Equivalence of categories of modules over $U(\mathfrak{g})$ on which $Z(\mathfrak{g})$ acts by central characters $\newcommand{\g}{\mathfrak{g}}$Setting: $\mathfrak{g}$ is a semisimple complex Lie algebra. Here $\chi_\lambda$ denotes the central character corresponding to the action of $Z(\g)$ on a highest weight module of weight $\lambda$, i.e. Harish-Chandra says $\chi_\lambda=\chi_\mu$ if and only if $\lambda$ and $\mu$ are related by a SHIFTED action of the Weyl group, i.e. $w(\lambda+\rho)-\rho=\mu$. I emphasize this because lots of people use another convention such that Harish-Chandra does not use the shifted action. This notational/conventional difference is the source of my question. I let $\operatorname{Mod}U(\g)/\chi$ denote the category of modules on which $Z(\g)$ acts by $\chi$, i.e. mod out by $z-\chi(z)$.

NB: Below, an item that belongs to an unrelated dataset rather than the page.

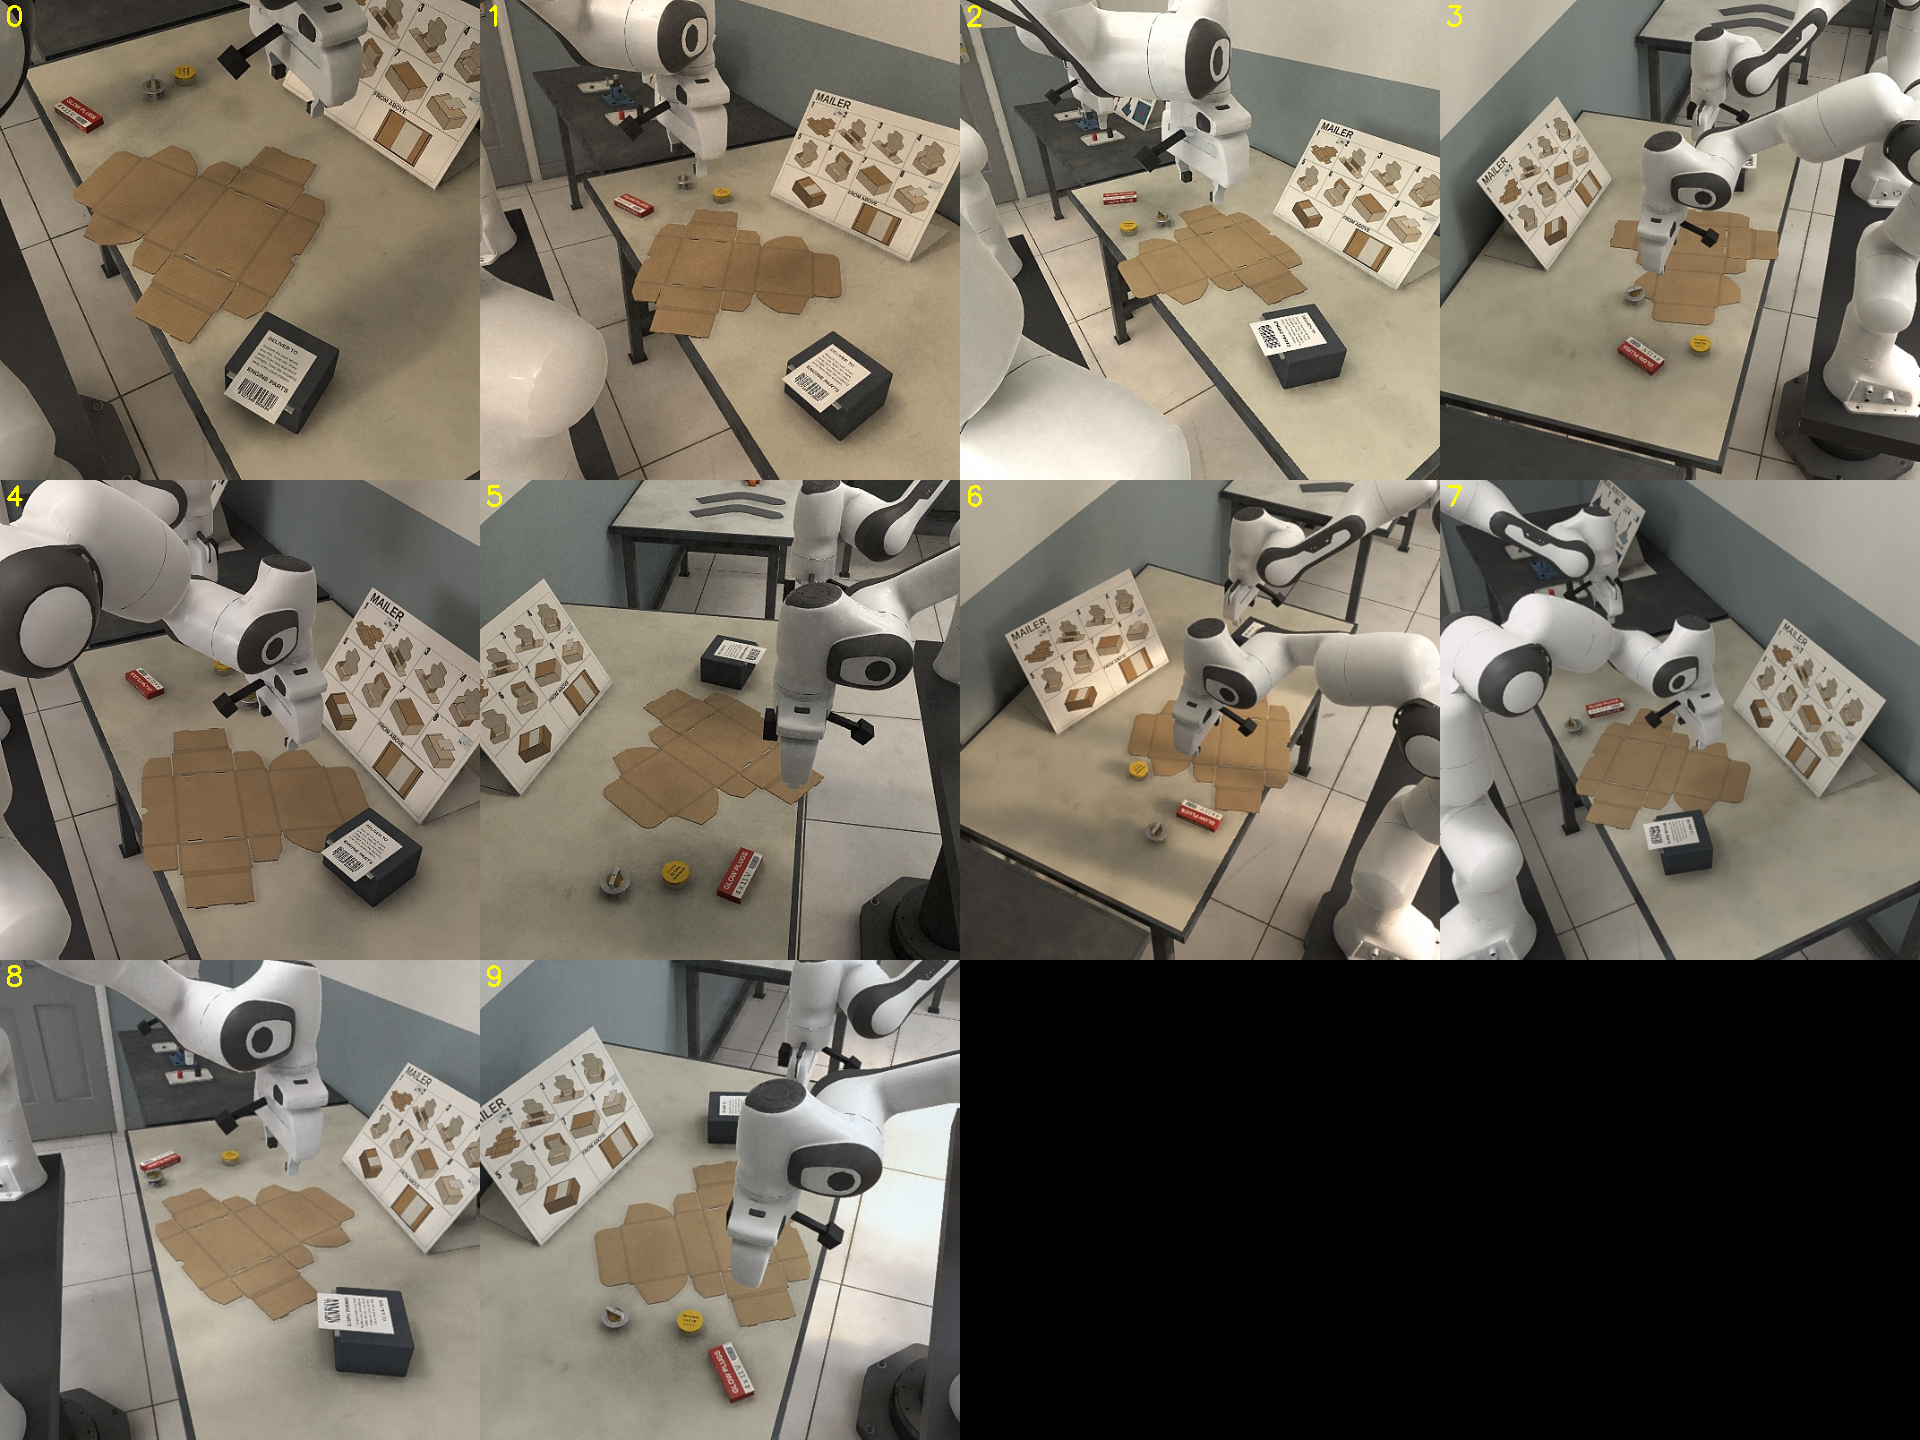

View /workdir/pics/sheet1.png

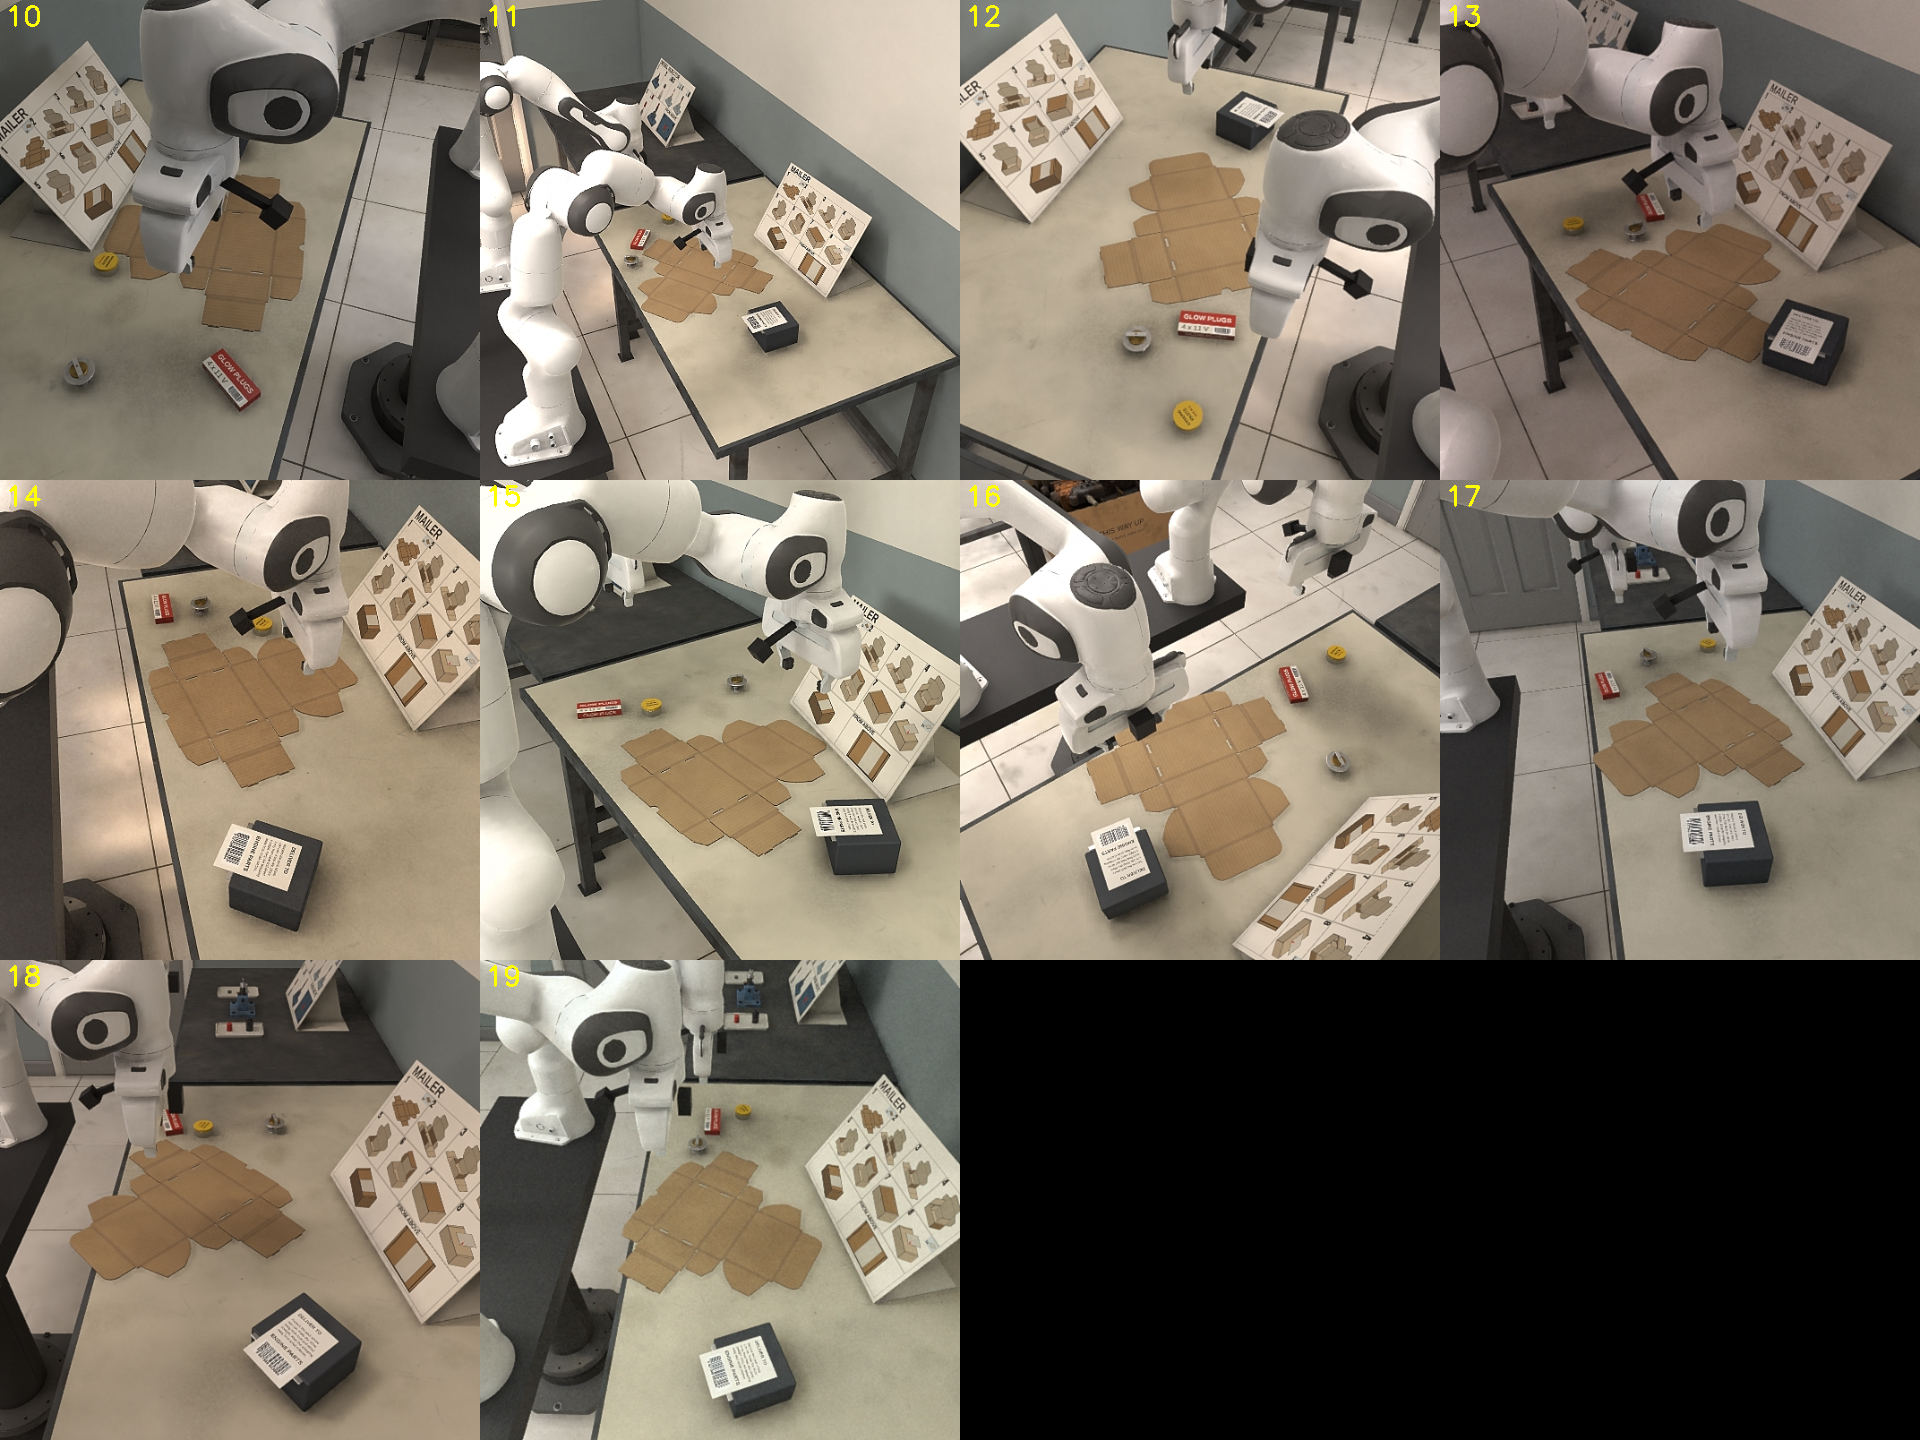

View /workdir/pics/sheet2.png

Question: Is the following true: that for $\lambda$ antidominant and regular (both in the unshifted sense), one has $\operatorname{Mod} U(\g)/\chi_{\lambda+\rho}\cong \operatorname{Mod} U(\g)/\chi_{\lambda-\rho}$?
The reason I ask this is because different sources state Beilinson–Bernstein localization using different conventions. I sat down and picked two sources (in case it matters, Yi Sun’s expository paper $\mathcal D$-Modules and Representation Theory and Miličić’s preprint Localization and Representation Theory of Reductive Lie Groups) and unwound the conventions and got that this must be true in order for both of them to be correct.
I think something like this is true for category $\cal O$ due to translation functors, but I’m not sure what I can say for all $U(\g)$ modules.
(I guess it’s also possible that this is false because I unwound the conventions incorrectly or because one of the sources I picked made a mistake in their conventions.)
 A: False alarm —- upon revisiting my unwinding I have realized that I messed up a sign. So actually the question should read $\operatorname{Mod} U\mathfrak{g}/\chi_{\lambda-\rho}=\operatorname{Mod} U\mathfrak{g}/\chi_{\lambda-\rho}$, which is true. So I guess this is a warning to myself to be a little more careful in the future before posting questions on overflow.
In case anyone cares, let me record the different conventions of these sources:
(1) For Hotta et al’s book, $\lambda$ acts by $\lambda$ on $\cal L(\lambda)$. What they call “$\chi_\lambda$” is actually $\chi_{\lambda-\rho}$, which are in bijection with shifted Weyl-orbits (in the usual sense). Most confusingly their definition for the shifted Weyl action also differs from the usual one. Hotta does not discuss the construction of the twisted sheaves for nonintegral weights.
(2) For Sun, $\lambda$ acts by $-\lambda$ on $\cal L^\lambda$, and again what he calls “$\chi_\lambda$” is actually $\chi_{\lambda-\rho}$. In his notation, the differential operators on $\cal L^{\lambda-\rho}$ are isomorphic to the universal enveloping algebroid modded out by $\xi-(\rho-\lambda)\xi$ for $\xi$ in $\mathcal O_X\otimes\mathfrak b$.
(3) For Milicic, again “$\chi_\lambda$” means $\chi_{\lambda-\rho}$. His definition of $\mathcal{D}_X^\lambda$ is the universal enveloping algebroid modded out by $\xi-(\lambda+\rho)\xi$.
(4) For Gaitsgory’s notes, $\lambda$ acts by $\lambda$ on $\cal L(\lambda)$. His $\chi_\lambda$ actually means $\chi_\lambda$.
So a follow-up question: it seems like Milicic, Sun, and Hotta all agree. However Gaitsgory’s statement of localization seems to be (let’s say $\lambda$ integral) $\operatorname{Mod} U\mathfrak{g}/\chi_{-\lambda}=\operatorname{Mod} \mathcal{D}_{X,\mathcal{L}(\lambda)}$ (for $\lambda$ dominant), whereas the other three say $\operatorname{Mod} U\mathfrak{g}/\chi_{-\lambda-\rho}=\operatorname{Mod} \mathcal{D}_{X,\mathcal{L}(-\lambda+\rho)}$. These don’t seem to agree —- what gives?